Speaker
Description
Gérard Mourou Center for Ultrafast Optical Science, University of Michigan, 2200 Bonisteel Blvd., Ann Arbor, MI 48109, USA
Laser-wakefield plasma accelerators (LWFA) promise compact sources of highly energetic electrons and photons, but for their practical use they need efficient and high repetition rate laser drivers. The current standard is the Ti:sapphire CPA system, which can produce multi-J pulses with bandwidths supporting ~30 fs pulses, but it has low wall plug efficiency (WPE) and ~Hz repetition rates. Fiber laser systems can operate with high WPE at 10’s of kHz and are scalable to high energies and powers using spatial and temporal coherent combining but have bandwidth’s sufficient for only 50-100fs pulses. Additional spectral combining can extend this bandwidth, but by increasing overall complexity of the fiber laser driver. We propose a Nonlinear Coherent Beam Stacking (N-CBS) technique, which could enable achieving several cycle pulses comparable to those of Ti:sapphire, while maintaining multi-kW power and the multi-J energy scalability of coherently combined fiber laser arrays with only a minor increase in the overall complexity of the system and in a compact footprint.
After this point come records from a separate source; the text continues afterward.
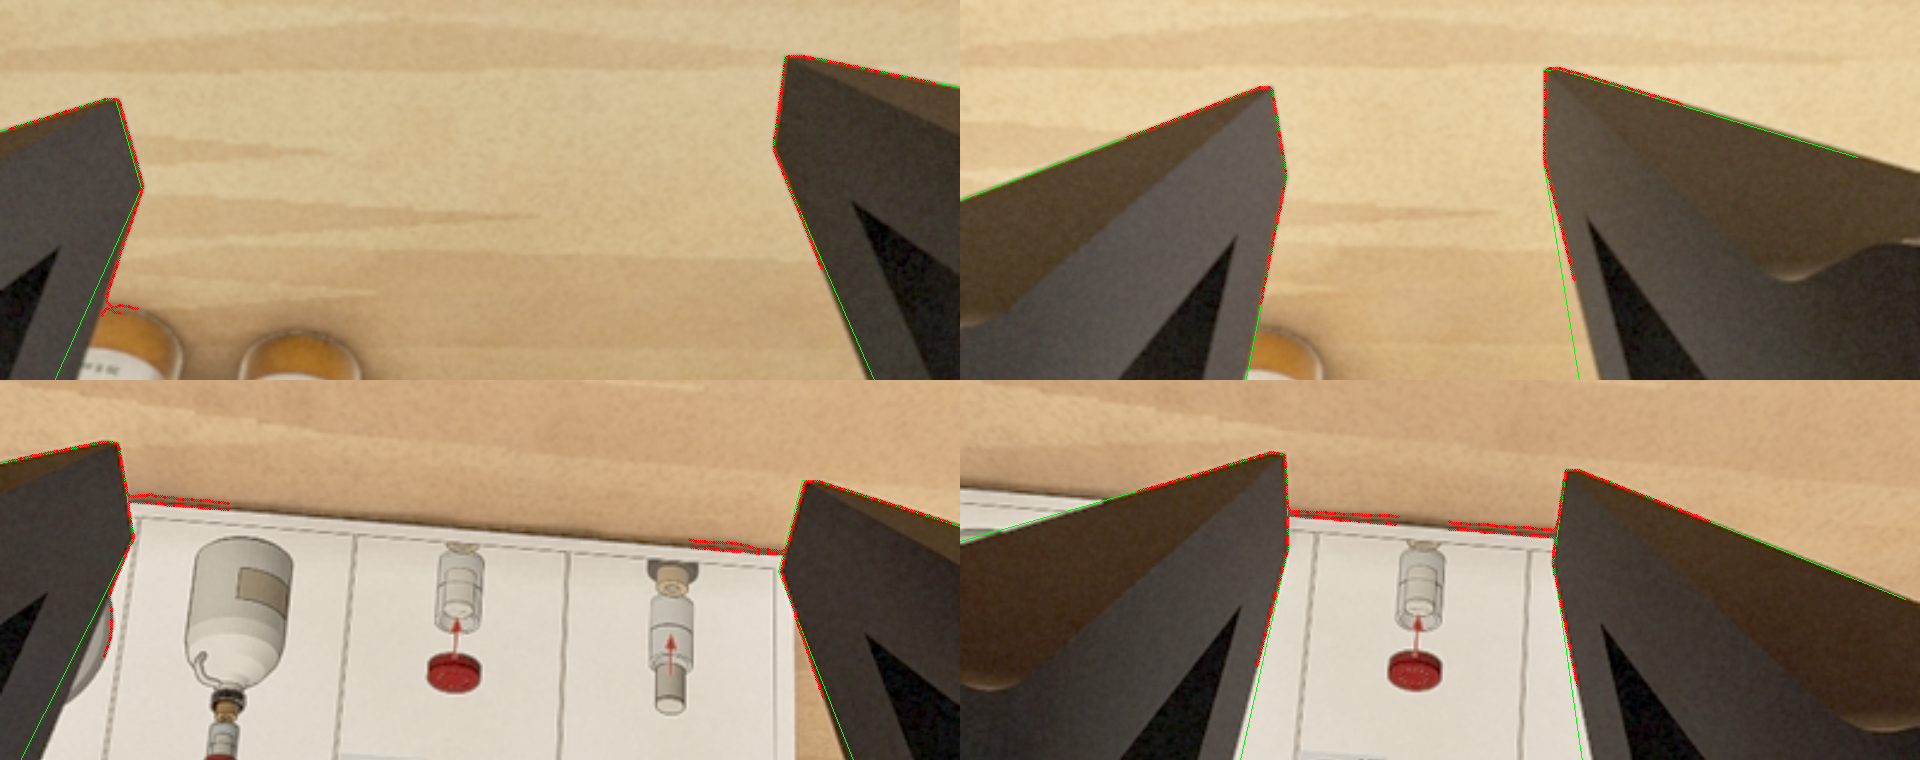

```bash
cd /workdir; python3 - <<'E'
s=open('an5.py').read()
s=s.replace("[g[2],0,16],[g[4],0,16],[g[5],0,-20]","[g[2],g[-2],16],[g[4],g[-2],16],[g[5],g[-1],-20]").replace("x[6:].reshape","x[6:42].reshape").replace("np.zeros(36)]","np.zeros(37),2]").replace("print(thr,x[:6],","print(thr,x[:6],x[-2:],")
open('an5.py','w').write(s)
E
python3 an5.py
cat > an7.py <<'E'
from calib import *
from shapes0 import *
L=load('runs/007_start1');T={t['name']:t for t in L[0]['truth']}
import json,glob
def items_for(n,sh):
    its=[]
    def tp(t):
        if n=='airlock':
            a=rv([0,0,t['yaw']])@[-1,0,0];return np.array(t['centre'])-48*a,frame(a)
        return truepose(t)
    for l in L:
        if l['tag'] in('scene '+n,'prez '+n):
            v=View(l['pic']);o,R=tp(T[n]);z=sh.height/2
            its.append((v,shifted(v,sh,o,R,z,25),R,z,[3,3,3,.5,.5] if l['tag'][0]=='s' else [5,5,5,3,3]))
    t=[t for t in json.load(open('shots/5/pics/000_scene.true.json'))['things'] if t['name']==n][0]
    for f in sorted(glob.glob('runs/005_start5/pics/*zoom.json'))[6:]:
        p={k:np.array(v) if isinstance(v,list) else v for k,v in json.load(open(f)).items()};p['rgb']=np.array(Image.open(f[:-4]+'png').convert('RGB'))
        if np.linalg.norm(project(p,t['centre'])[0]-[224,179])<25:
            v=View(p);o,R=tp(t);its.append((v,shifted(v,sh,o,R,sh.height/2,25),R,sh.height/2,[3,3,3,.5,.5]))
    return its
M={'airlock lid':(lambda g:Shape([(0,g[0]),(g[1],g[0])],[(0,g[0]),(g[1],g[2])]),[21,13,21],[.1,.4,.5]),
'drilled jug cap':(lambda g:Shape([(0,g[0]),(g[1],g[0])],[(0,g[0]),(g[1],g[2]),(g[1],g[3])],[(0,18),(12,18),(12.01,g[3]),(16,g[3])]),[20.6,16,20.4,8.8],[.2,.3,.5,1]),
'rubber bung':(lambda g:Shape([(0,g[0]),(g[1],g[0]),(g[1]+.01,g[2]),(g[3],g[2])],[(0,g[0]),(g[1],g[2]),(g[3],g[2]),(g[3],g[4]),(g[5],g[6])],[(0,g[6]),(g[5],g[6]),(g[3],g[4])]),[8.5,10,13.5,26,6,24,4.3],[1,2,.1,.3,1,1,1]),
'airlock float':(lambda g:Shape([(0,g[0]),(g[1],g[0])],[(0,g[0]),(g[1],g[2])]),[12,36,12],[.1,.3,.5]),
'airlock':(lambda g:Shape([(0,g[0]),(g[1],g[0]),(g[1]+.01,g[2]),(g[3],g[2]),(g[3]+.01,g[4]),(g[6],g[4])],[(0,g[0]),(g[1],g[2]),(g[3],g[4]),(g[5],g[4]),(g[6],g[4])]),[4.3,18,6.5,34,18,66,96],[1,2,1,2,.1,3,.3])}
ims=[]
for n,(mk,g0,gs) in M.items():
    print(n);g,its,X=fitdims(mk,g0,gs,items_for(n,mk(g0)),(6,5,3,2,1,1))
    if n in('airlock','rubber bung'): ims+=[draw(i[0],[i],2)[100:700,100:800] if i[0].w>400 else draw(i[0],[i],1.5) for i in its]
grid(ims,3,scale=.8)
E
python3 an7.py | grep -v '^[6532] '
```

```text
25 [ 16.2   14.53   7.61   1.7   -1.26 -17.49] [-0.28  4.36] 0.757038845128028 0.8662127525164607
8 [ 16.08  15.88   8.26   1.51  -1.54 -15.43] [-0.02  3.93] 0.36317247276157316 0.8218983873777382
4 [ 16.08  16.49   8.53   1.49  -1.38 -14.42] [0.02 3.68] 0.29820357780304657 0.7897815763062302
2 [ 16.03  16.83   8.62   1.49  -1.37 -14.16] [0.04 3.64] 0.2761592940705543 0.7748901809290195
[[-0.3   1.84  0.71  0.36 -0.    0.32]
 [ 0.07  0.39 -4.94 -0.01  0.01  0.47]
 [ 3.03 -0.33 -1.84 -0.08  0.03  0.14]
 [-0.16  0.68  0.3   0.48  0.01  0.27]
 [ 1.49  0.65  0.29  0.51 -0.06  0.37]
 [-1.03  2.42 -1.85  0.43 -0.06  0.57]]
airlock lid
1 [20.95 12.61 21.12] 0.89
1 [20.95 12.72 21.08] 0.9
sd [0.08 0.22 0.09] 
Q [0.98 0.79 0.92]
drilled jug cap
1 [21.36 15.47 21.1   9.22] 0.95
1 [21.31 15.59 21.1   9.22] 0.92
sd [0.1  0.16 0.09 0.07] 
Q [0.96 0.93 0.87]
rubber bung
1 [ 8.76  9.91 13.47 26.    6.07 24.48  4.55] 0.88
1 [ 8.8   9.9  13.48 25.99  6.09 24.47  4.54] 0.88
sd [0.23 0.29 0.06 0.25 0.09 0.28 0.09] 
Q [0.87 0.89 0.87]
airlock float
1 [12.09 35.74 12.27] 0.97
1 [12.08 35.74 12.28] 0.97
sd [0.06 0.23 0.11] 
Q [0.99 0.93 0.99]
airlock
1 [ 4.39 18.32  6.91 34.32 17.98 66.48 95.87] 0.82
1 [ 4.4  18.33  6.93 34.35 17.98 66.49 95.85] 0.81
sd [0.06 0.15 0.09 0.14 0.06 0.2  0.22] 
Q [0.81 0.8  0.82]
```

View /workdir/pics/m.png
Coherent Pulse Stacking Amplification (CPSA) is critical for reducing spatially-combined fiber laser array sizes by approximately two orders of magnitude. In demonstrated CPSA systems [1] a stacking-burst of stretched pulses extracts nearly-all stored energy from the final amplification stage and is temporally combined (using GTI cavities) into a single stretched pulse for compression to the bandwidth-limit at the system output.
In this paper we show that using a newly discovered Coherent Beam Stacking (CBS), which is a spatial-domain analog of the time-domain Coherent Pulse Stacking (CPS), it is possible to achieve orders-of-magnitude increase in pulse energies with multi-pass cell (MPC) based nonlinear post-compression down to 25-30 fs, while maintaining a compact, 1-3 meter footprint.
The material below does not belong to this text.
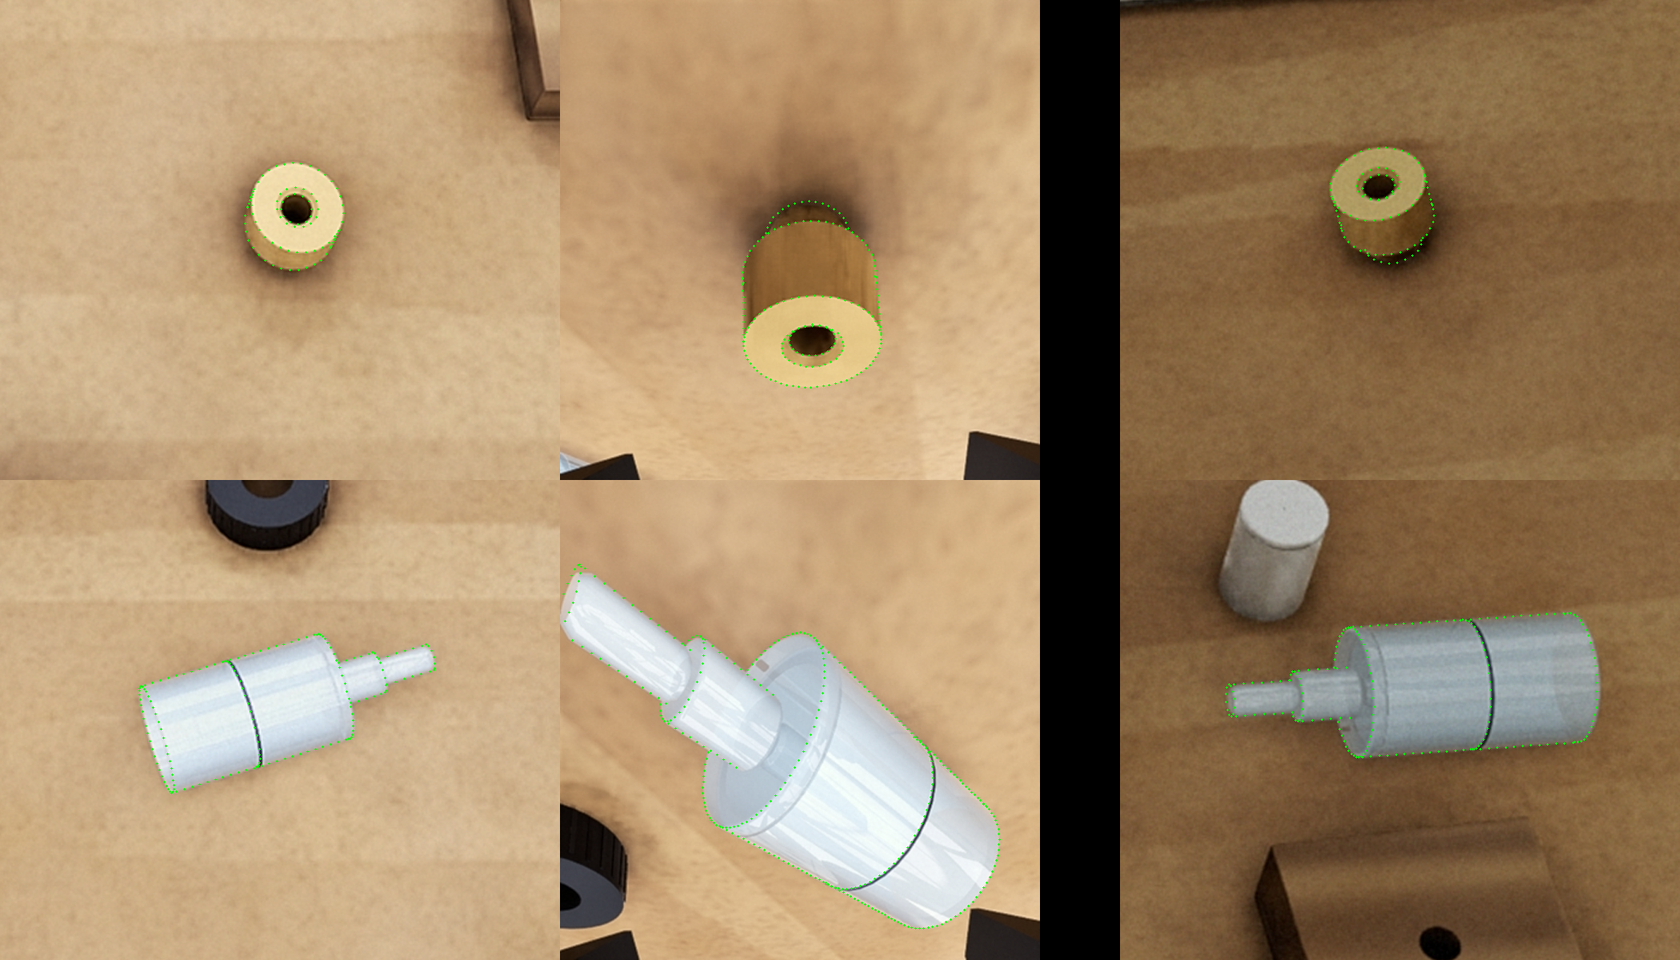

Using a specially-designed phase mask, an incident Gaussian beam at the input into an MPC can be transformed into a multi-focal pattern in the Fourier plane of the MPC front mirror. The resultant field contains a pattern of N coherent, equal amplitude, high intensity focused regions reducing the intensity per region by a factor of N for the same pulse energy, while achieving large on-mirror spot sizes. Each roundtrip in, e.g. a gas filled Herriott cell [2], reproduces this pattern in the waist-plane of the optical cavity, and can be transformed back into a diffraction-limited Gaussian beam with another phase mask placed at the MPC output, after a desired number of roundtrips. Because this phase-mask transformed field propagates in an MPC as a single field, all independent random perturbation are homogenized across the multitude of all focal spots, and hence eliminates a need to coherently control their recombination into a single Gaussian beam at the MPC output.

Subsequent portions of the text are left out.